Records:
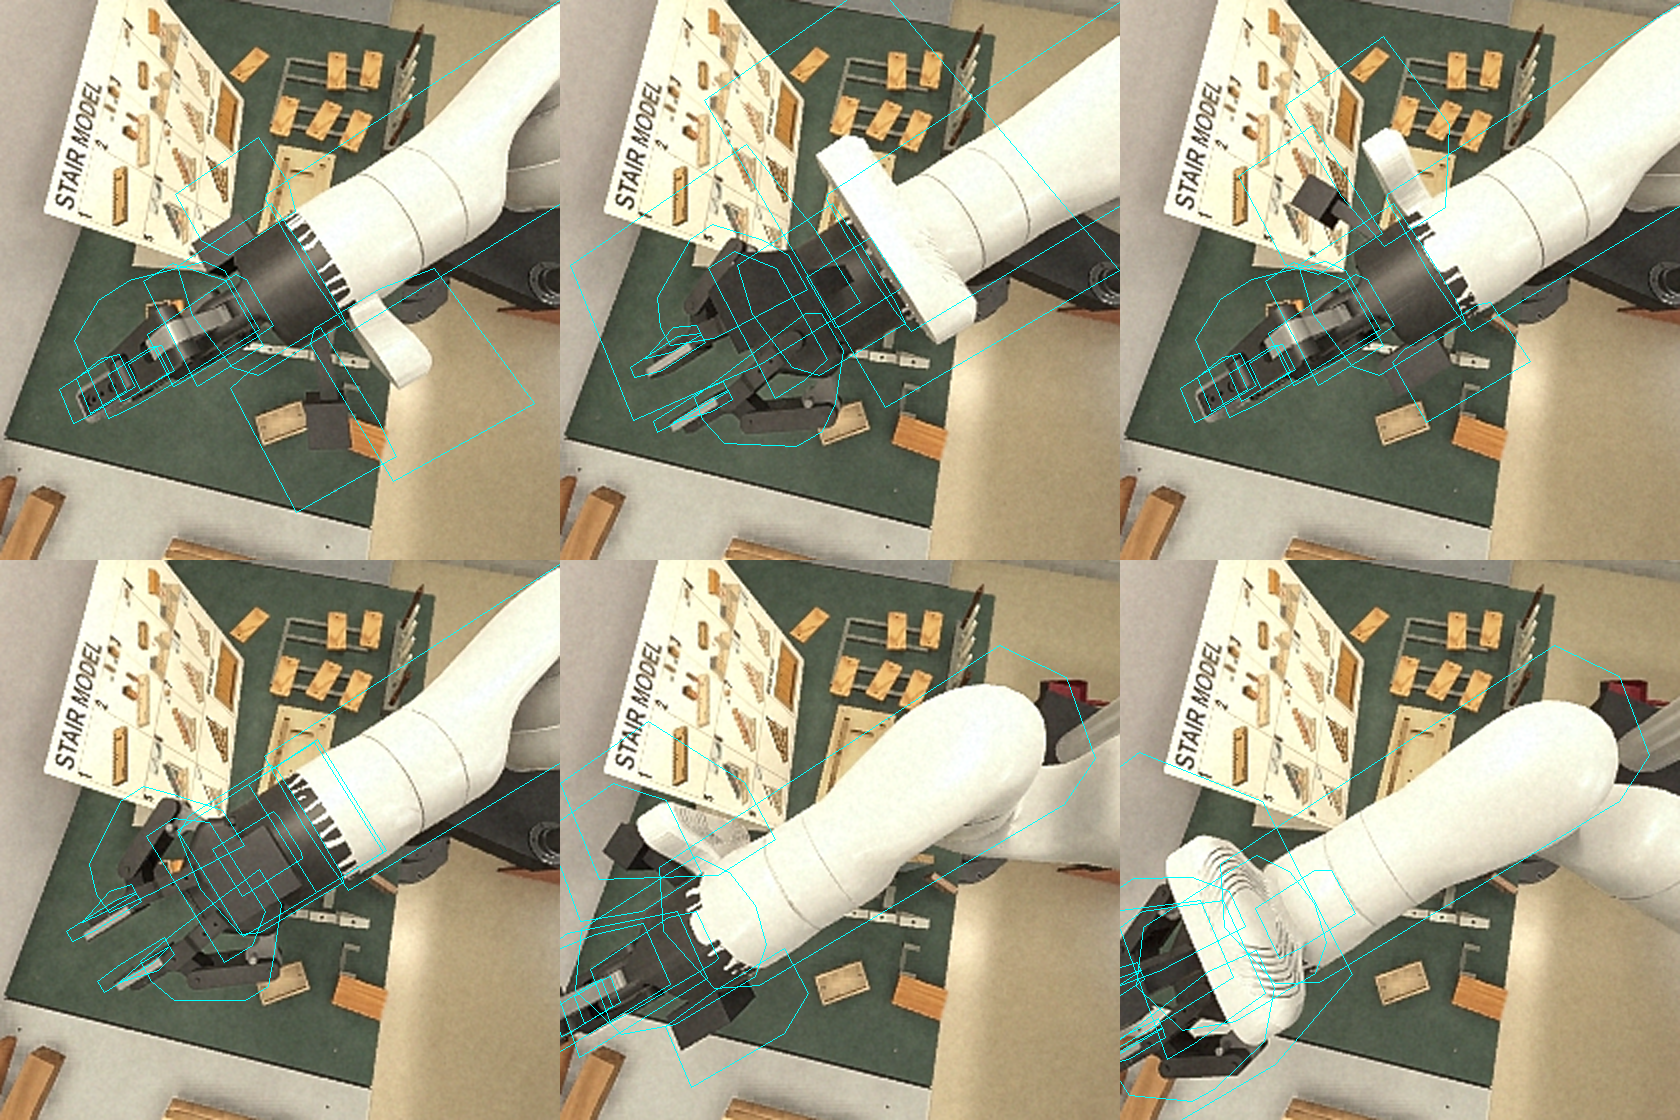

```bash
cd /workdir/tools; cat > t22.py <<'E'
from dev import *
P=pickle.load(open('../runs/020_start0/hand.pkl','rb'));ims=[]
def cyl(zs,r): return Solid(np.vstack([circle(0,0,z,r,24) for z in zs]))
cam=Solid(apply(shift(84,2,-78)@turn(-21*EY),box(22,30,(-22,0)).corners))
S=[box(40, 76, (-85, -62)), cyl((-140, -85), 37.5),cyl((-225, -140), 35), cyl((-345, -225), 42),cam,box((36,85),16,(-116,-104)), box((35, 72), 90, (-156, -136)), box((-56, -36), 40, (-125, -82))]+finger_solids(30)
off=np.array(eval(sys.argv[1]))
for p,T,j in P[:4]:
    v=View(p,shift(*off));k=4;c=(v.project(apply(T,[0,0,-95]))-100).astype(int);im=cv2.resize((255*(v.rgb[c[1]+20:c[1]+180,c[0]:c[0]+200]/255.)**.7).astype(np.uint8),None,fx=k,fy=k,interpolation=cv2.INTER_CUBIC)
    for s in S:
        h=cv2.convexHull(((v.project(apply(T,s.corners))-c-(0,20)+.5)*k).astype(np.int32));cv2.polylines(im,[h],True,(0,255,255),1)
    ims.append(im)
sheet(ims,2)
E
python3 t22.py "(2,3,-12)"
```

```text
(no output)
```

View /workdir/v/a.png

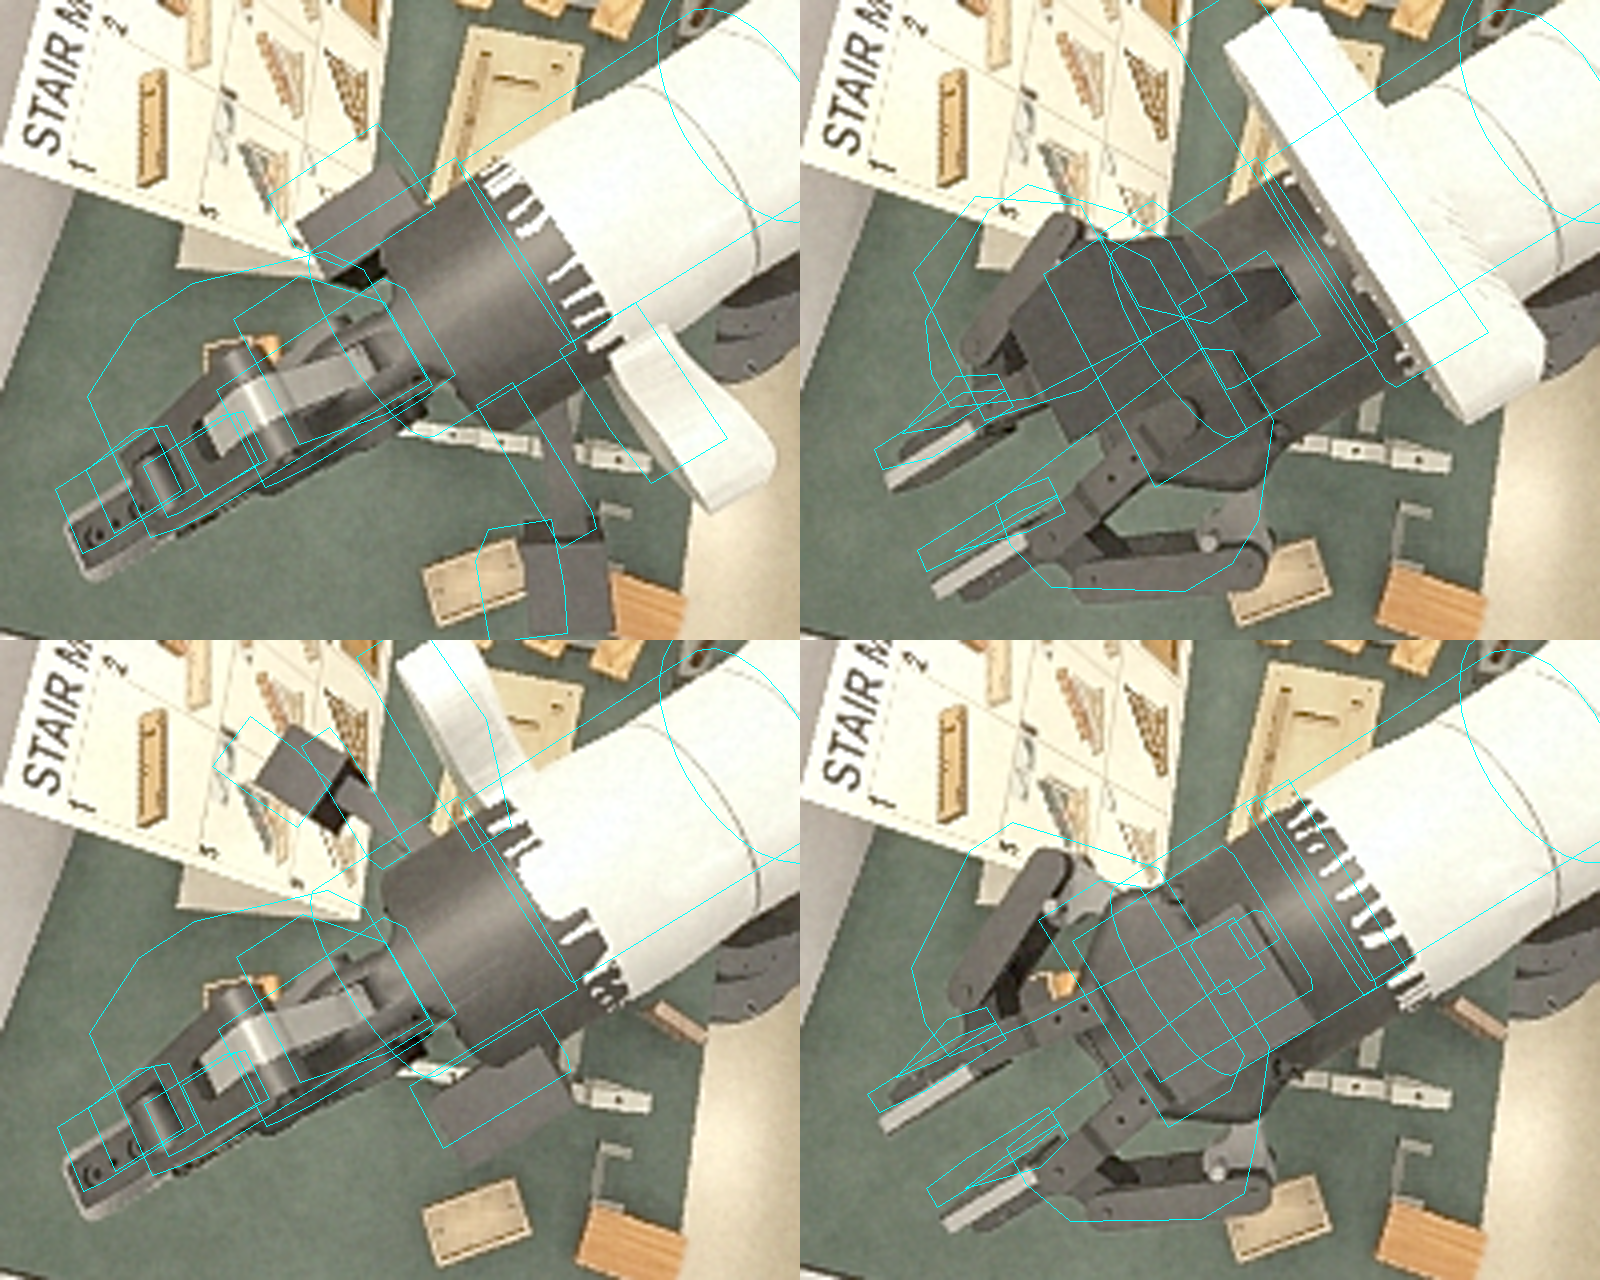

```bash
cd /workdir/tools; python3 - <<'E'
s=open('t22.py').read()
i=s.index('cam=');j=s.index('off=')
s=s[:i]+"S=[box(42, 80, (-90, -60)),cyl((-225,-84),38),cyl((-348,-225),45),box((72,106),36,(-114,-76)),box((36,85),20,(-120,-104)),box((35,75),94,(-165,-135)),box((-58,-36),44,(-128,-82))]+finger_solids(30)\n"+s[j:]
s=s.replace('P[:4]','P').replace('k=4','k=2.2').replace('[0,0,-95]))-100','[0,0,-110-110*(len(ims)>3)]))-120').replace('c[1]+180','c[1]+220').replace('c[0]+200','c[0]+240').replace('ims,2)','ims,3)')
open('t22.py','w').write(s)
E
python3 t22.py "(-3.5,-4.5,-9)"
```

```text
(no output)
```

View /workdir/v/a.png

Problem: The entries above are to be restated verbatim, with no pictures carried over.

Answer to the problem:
```bash
cd /workdir/tools; cat > t22.py <<'E'
from dev import *
P=pickle.load(open('../runs/020_start0/hand.pkl','rb'));ims=[]
def cyl(zs,r): return Solid(np.vstack([circle(0,0,z,r,24) for z in zs]))
cam=Solid(apply(shift(84,2,-78)@turn(-21*EY),box(22,30,(-22,0)).corners))
S=[box(40, 76, (-85, -62)), cyl((-140, -85), 37.5),cyl((-225, -140), 35), cyl((-345, -225), 42),cam,box((36,85),16,(-116,-104)), box((35, 72), 90, (-156, -136)), box((-56, -36), 40, (-125, -82))]+finger_solids(30)
off=np.array(eval(sys.argv[1]))
for p,T,j in P[:4]:
    v=View(p,shift(*off));k=4;c=(v.project(apply(T,[0,0,-95]))-100).astype(int);im=cv2.resize((255*(v.rgb[c[1]+20:c[1]+180,c[0]:c[0]+200]/255.)**.7).astype(np.uint8),None,fx=k,fy=k,interpolation=cv2.INTER_CUBIC)
    for s in S:
        h=cv2.convexHull(((v.project(apply(T,s.corners))-c-(0,20)+.5)*k).astype(np.int32));cv2.polylines(im,[h],True,(0,255,255),1)
    ims.append(im)
sheet(ims,2)
E
python3 t22.py "(2,3,-12)"
```

```text
(no output)
```

View /workdir/v/a.png


```bash
cd /workdir/tools; python3 - <<'E'
s=open('t22.py').read()
i=s.index('cam=');j=s.index('off=')
s=s[:i]+"S=[box(42, 80, (-90, -60)),cyl((-225,-84),38),cyl((-348,-225),45),box((72,106),36,(-114,-76)),box((36,85),20,(-120,-104)),box((35,75),94,(-165,-135)),box((-58,-36),44,(-128,-82))]+finger_solids(30)\n"+s[j:]
s=s.replace('P[:4]','P').replace('k=4','k=2.2').replace('[0,0,-95]))-100','[0,0,-110-110*(len(ims)>3)]))-120').replace('c[1]+180','c[1]+220').replace('c[0]+200','c[0]+240').replace('ims,2)','ims,3)')
open('t22.py','w').write(s)
E
python3 t22.py "(-3.5,-4.5,-9)"
```

```text
(no output)
```

View /workdir/v/a.png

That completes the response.